AI-based charging management for the integration of electric vehicles using a reference low voltage grid in Hamburg

Conference: NEIS 2022 - Conference on Sustainable Energy Supply and Energy Storage Systems
09/26/2022 - 09/27/2022 at Hamburg, Germany

Proceedings: NEIS 2022

Pages: 8Language: englishTyp: PDF

Authors:
Fu, Yuzhuo; Stadler, Andreas; Avdevicius, Edvard; Mavraj, Gazmend; Jebali ep Samet, Meriam; Pinke, Nils; Schmalholz, Oliver; Plenz, Maik; Schulz, Detlef (Electrical Power Systems, Helmut Schmidt University/University of the Federal Armed Forces Hamburg, Germany)
Versen, Dennis Salvador; Stiemer, Marcus (Theory of Electrical Engineering and Numerical Simulations, Helmut Schmidt University/University of the Federal Armed Forces, Hamburg, Germany)

Abstract:
In recent years, electric vehicles (EVs) are considered to be a promising way to reduce greenhouse gas emissions from the transportation sector.

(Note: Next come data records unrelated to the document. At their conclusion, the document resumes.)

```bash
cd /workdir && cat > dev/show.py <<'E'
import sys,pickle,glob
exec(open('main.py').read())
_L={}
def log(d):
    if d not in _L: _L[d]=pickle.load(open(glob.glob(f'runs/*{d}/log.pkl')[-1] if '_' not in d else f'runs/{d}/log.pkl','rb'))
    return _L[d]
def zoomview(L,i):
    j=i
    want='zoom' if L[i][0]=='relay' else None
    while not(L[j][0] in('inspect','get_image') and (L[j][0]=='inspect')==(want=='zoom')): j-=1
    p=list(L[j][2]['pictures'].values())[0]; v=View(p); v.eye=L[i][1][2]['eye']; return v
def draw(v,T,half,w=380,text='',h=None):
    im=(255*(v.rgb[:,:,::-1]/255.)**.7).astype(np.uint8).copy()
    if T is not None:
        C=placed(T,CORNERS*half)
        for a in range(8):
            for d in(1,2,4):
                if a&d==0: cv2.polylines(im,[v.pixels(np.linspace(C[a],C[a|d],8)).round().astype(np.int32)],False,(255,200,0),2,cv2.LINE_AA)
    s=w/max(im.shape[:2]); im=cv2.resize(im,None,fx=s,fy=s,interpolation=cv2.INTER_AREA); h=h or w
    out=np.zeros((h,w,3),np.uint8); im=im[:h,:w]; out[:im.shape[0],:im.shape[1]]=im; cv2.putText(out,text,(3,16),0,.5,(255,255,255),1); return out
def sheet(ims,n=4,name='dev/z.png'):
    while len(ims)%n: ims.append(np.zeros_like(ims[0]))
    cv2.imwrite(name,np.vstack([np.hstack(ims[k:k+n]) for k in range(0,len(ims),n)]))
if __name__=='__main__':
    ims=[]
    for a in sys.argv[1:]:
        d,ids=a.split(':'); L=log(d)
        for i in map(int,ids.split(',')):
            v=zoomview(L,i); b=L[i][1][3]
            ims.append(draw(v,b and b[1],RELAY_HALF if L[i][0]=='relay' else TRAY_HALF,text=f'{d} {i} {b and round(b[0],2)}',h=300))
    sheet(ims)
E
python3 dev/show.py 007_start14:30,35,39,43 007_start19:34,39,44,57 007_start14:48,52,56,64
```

However, the increasing penetration of EVs into the distribution network (DN) raises serious concerns about the network’s safe and reliable operation. The uncontrolled EV charging with random behavior will lead to volatile load peaks on the distribution transformer. In order to obtain more transformer loading capacity available for integration of further EVs, distributed energy resources (DERs) and related devices, such as heat pumps, the transformer loading must be limited to a certain range. For this reason, an intelligent charging management based on model-free Reinforcement Learning (RL) is proposed in this work. The RL management is able to control the charging power of all EVs connected to the network without previous knowledge about the arriving- and leaving time. The needed information for the RL-agent to perceive the current state of the system is formed with cumulated values such as the total energy requirement and the total charging power demand of all EVs. In this paper, the RL algorithm is trained on real-world energy consumption data for a month and on a reference network, created with selected characteristics of a substation network area in the northeast of Hamburg. Comparing with uncontrolled charging, the simulation results show that the RL-based charging management avoids 99 % of threshold violations regarding transformer loading and results in 1 % of EV energy requirement is not satisfied. Through sensitivity analysis regarding the state space representation in the employed RL process, the necessity of providing the state of charge (SOC) or the energy requirements of EV users are proven to improve the charging control performance.